The arena has hosted many top acts of the music industry, including solo artists such as Janet Jackson, Shania Twain, Bryan Adams, Beyoncé, Destiny's Child, Rihanna, Leona Lewis, Britney Spears, Bruno Mars, Christina Aguilera, Toni Braxton, Elton John, Tom Jones, Pavarotti, Linkin Park, Katy Perry, Robbie Williams, Kylie Minogue, Gabrielle, Whitney Houston, Nicki Minaj, Lady Gaga, Justin Bieber, Justin Timberlake, Diana Ross, Cher, Mark Knopfler and bands/groups such as McFly, The Backstreet Boys, Oasis, Snow Patrol, KISS, Metallica, Journey, Coldplay, Imagine Dragons, Westlife, Take That, Spice Girls, Michael Bublé, JLS, The Saturdays, Girls Aloud, Wet Wet Wet, The Wanted, Little Mix, One Direction, All Saints, AC/DC, Iron Maiden, and Dua Lipa.
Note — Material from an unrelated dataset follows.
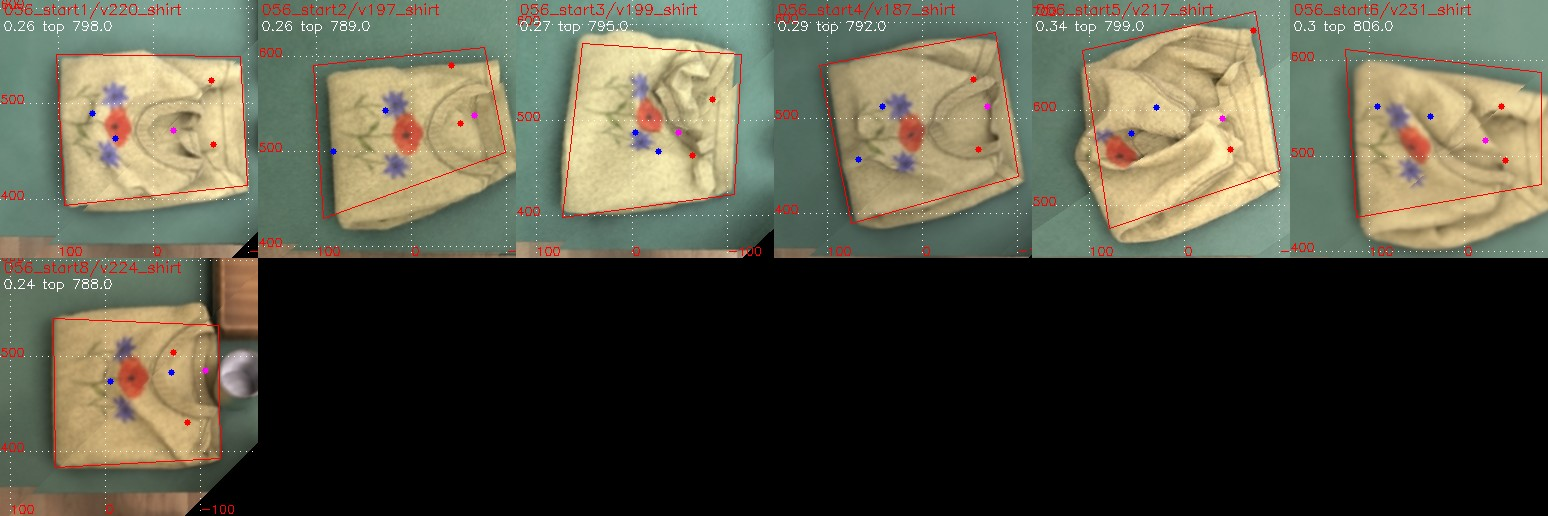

The first concert at the arena is commonly assumed to have been by David Bowie shortly after opening, on 7 December 1995, although the actual first performers at the venue were local duo The Proud Ones, who filled in for Morrissey after he cancelled his appearance.

The arena was also the venue that hosted the first two nights of Take That's sold out comeback tour, The Ultimate Tour.

The Arena has hosted a number of all-night dance events under the name of Godskitchen, many world-class DJ's such as Tiesto, Armin van Buuren, Mauro Picotto, Judge Jules and Ferry Corsten have played in the venue to sellout crowds.

The arena has also hosted various stage events, and on 10 November 2010, Michael Flatley came to the arena during the European tour of 'The Return of Michael Flatley as the Lord of the Dance, he and his troupe performed in front of a sold-out audience, and Les Misérables came to the arena. Business events hosted have included trade exhibitions, corporate events and company meetings for BT Group and Northern Rock. The exterior space has also been used to stage events such as live-action motor sport displays and a circus.

On Monday 18 June 2012, it played host to the Newcastle audition stages of the ninth series of the ITV singer search programme The X Factor. The eventual winner of the series, James Arthur, auditioned here.

==Transport==
In addition to road access provided by the nearby major thoroughfares, the arena is 10 minutes’ walk from Newcastle railway station to the east, for National Rail and Tyne & Wear Metro services. Some local public transport bus services pass the arena on the northern side, on Railway Street, although most services use the major roads further north.